Neon Prayers
By Armando Quesada Webb
After exploring rural Brazil in Ventos de Agosto (Winds of August) and Boi Neon (Neon Bull), Gabriel Mascaro turns his attention to the city, speculating for the first time in his career about the future of the South American nation, even as he dissects its current social and political state.
It is the year 2027 and Brazil has become a secular country, though permeated more than ever by Christian ideas and values. In these circumstances, Joanna, a deeply religious woman, uses her position in a notary public’s office to try to keep couples from getting divorced.
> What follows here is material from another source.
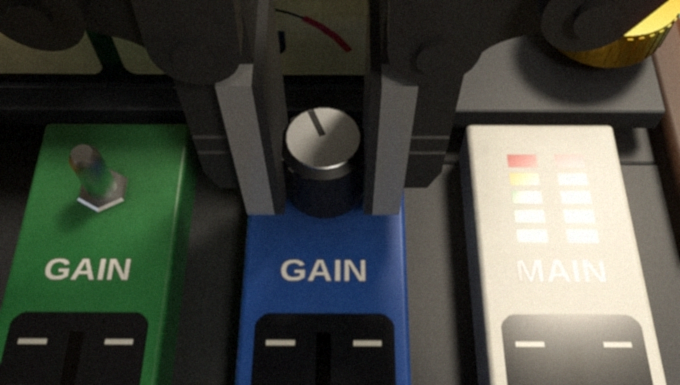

Mascaro injects his film with a retro esthetic that invades the screen from the moment of the hypnotic opening credits: synthesizers, neon lights, vivid fluorescent colors. The photographic approach contrasts with the atmosphere of the churches and bureaucratic buildings where the action of the film unfolds. In his visual presentation, the director plays lavishly with colors and sensations, maintaining his trademark style. As in Mascaro’s last film, the Mexican Diego García is the director of photography. The two of them follow up on several of the resources employed in Boi Neon, such as the use of wide takes, with the camera placed far from the characters, who rarely enter the foreground. In his examination of Brazil’s near future, the filmmaker is little concerned with technological development, focusing rather on the cultural and social changes that may come of the consolidation of a theocracy. With no need to make any direct references to the contemporary political situation, DIVINO AMOR (Divine Love) represents nevertheless a scathing critique of the expansion of Protestant Christianity among the far right in Latin America, embodied in present-day Brazil by President Jair Bolsonaro.
“The government must protect life.” This is one of many conservative slogans that Bolsonaro has wielded to move forward his agenda. Although absolute government control over people’s bodies seems the stuff of dystopias, it remains a danger in Latin America. Mascaro’s vision of the future can sometimes seem alarming close. Even the “self-blessing” rituals in which the main character engages, which might seem to suggest a satire of religious fanaticism, already actually exist in several Latin American countries, a result of the unbridled spread of neo- Pentecostalism. In the future imagined by Mascaro, all sectors of Brazilian society, in all their contrasting variety, are unified under governmental control. Conservatives appropriate pop culture in order to appeal to young people and transform religion into a celebration of excess. When not even sex and partying can escape neo-Pentecostal domination, totalitarianism is just around the corner.